Lagerpeton is the namesake of the family Lagerpetidae, a group of small avemetatarsalians which coexisted alongside dinosaurs for much of the Late Triassic. Lagerpetids are traditionally considered the most basal clade within Dinosauromorpha and the sister taxon to Dinosauriformes.

Cladogram simplified after Kammerer, Nesbitt & Shubin (2012):

More recently described fossil material for the group instead suggests that lagerpetids are early pterosauromorphs, more closely related to pterosaurs than to dinosaurs.

== Palaeogeography ==
The oldest fossils of L. chanarensis were found in the Chañares Formation and originate from the Upper Middle Triassic (Ladinian) of Gondwana, southern Pangaea. All Lagerpeton specimens share this geographic location, including other fossils from the Lower Late Triassic (Carnian). Radiometric dating of volcanic material in the formation has narrowed the formation and entire fossil assemblage found there to between 236 and 234 million years old.

== Locomotion ==
It has been suggested that the extant analogues most similar to L. chanarensis are small bipedal mammals, which are often saltators. Three morphological characteristics in L. chanarensis fossils have been putatively cited as evidence of saltation in this taxon: inclined neural spines, a small pelvic girdle, and didactyly.

=== Neural spines ===
The neural spines of the posterior dorsal vertebrae are inclined anteriorly, a character not observed in any other archosaur, but common in saltatory mammals. This feature is suggested to allow for greater vertebral flexibility, correlated with leaping and bounding locomotor styles.

=== Pelvic girdle ===
Relative to the hindlimb length, the pelvic girdle is remarkably small.
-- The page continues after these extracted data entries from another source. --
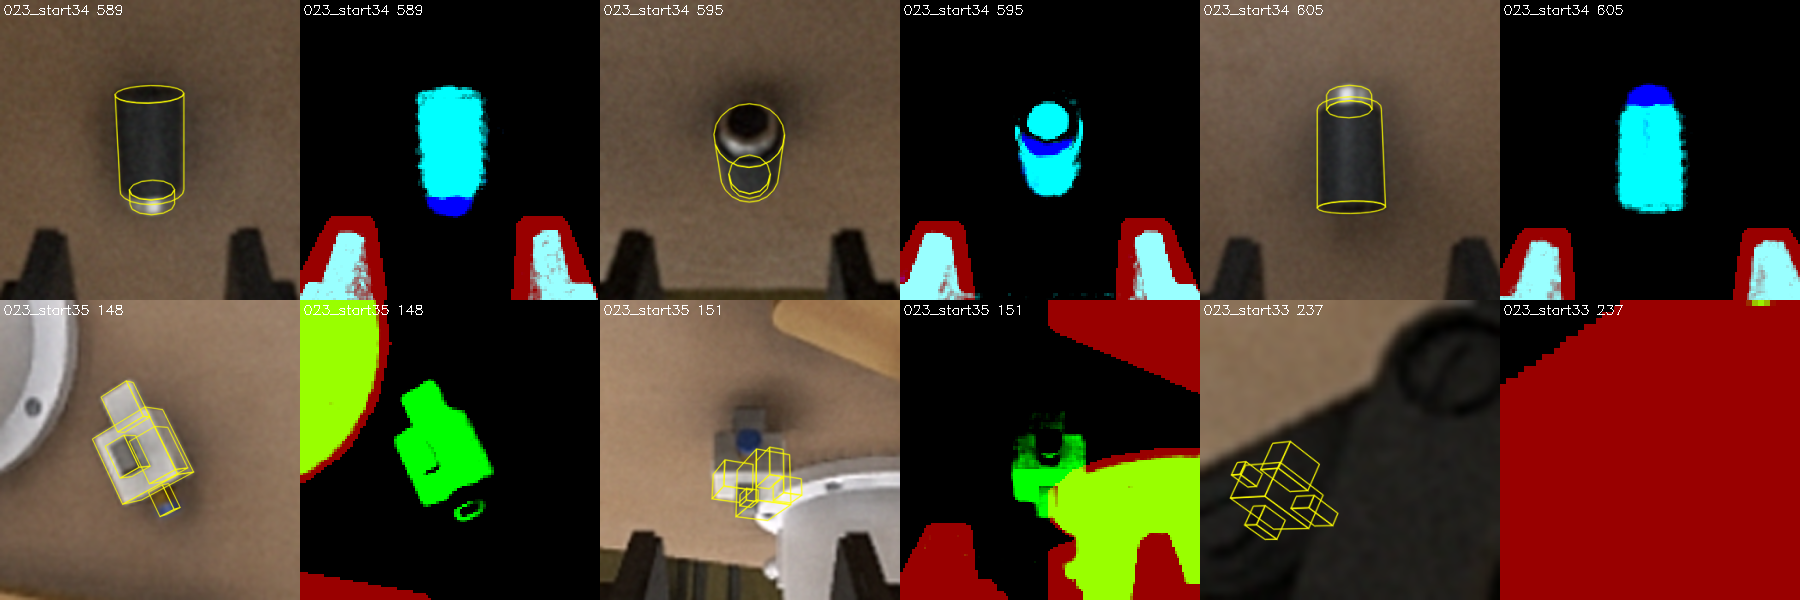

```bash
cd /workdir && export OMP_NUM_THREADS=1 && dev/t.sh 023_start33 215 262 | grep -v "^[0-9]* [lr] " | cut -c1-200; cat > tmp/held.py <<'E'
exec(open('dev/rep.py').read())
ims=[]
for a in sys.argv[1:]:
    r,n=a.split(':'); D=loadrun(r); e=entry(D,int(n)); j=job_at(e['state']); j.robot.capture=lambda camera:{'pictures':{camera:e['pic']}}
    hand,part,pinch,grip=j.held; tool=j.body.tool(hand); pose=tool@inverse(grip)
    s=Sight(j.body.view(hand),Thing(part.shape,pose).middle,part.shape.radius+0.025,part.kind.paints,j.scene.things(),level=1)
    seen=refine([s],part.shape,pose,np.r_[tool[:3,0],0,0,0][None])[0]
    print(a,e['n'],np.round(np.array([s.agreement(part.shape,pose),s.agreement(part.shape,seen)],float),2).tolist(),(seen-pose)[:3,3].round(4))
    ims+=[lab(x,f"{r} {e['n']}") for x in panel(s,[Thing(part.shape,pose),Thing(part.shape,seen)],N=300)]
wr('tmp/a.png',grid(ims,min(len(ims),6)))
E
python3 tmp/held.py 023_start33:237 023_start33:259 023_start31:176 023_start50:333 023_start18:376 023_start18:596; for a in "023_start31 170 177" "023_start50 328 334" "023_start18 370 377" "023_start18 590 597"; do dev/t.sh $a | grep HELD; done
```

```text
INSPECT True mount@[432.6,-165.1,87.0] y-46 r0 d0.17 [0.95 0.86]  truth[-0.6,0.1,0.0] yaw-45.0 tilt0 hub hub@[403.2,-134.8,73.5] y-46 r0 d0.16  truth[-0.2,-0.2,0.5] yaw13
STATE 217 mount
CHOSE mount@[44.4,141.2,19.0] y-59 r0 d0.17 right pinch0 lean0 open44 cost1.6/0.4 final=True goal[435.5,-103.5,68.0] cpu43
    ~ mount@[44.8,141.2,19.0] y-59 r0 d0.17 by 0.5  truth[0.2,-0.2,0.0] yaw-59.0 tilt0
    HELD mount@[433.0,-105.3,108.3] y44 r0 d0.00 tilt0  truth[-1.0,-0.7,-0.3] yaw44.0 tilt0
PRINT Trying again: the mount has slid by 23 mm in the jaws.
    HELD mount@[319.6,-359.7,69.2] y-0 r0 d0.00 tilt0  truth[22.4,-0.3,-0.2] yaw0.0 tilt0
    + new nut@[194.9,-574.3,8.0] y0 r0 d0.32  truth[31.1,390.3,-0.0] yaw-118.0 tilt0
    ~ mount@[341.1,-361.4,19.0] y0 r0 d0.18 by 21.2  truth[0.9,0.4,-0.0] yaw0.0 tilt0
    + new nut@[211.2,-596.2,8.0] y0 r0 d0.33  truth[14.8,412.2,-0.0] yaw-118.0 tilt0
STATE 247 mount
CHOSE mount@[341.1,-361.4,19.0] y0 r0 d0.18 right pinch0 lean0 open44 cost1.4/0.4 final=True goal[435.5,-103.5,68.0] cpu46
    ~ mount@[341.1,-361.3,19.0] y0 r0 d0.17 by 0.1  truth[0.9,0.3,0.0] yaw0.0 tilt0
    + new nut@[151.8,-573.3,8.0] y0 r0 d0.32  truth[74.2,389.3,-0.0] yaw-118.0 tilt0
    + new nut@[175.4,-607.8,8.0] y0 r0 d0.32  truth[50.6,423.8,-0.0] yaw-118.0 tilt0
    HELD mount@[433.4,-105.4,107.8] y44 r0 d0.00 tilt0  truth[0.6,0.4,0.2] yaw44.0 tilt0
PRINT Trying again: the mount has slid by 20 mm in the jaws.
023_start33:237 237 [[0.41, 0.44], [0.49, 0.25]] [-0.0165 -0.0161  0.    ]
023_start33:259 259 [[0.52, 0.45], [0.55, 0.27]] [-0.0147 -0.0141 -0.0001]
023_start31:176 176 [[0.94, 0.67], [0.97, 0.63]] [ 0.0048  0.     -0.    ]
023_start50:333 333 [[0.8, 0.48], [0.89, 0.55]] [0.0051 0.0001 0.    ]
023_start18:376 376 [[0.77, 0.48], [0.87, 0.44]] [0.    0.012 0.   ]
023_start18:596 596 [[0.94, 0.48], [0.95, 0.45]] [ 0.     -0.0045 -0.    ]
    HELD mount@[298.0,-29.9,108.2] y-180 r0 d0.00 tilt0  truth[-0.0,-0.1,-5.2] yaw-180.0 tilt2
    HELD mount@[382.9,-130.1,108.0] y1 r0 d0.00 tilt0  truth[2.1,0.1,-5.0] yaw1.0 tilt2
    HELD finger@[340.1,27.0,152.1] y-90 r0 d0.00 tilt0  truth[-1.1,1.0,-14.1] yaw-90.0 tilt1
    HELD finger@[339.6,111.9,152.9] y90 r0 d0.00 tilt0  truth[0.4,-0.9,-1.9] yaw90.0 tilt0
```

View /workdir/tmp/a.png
The distance from the pelvic girdle to the femur is therefore also small, more so than most other archosaurs apart from closely related taxa. This reduction in distance may increase the force production during hip extension in extant small mammals.

===Didactyl foot===
The narrow and functionally didactyl pes are a further similarity to modern saltators. By condensing into a single unit, the metatarsus gains strength without the drawback of increased weight. It also appears likely that, consequently to the reduction of digit II, digit IV may have elongated to balance the pes.

The hypothesis of saltatorial locomotion is debated, however. Vertebral adaptations of extant organisms exceed those seen in Lagerpeton; the sacral vertebrae of modern saltators are fused and the neural spines reduced. Furthermore, the size of the pelvic girdle and lateral digital reduction may be equally used as evidence for cursorial locomotion.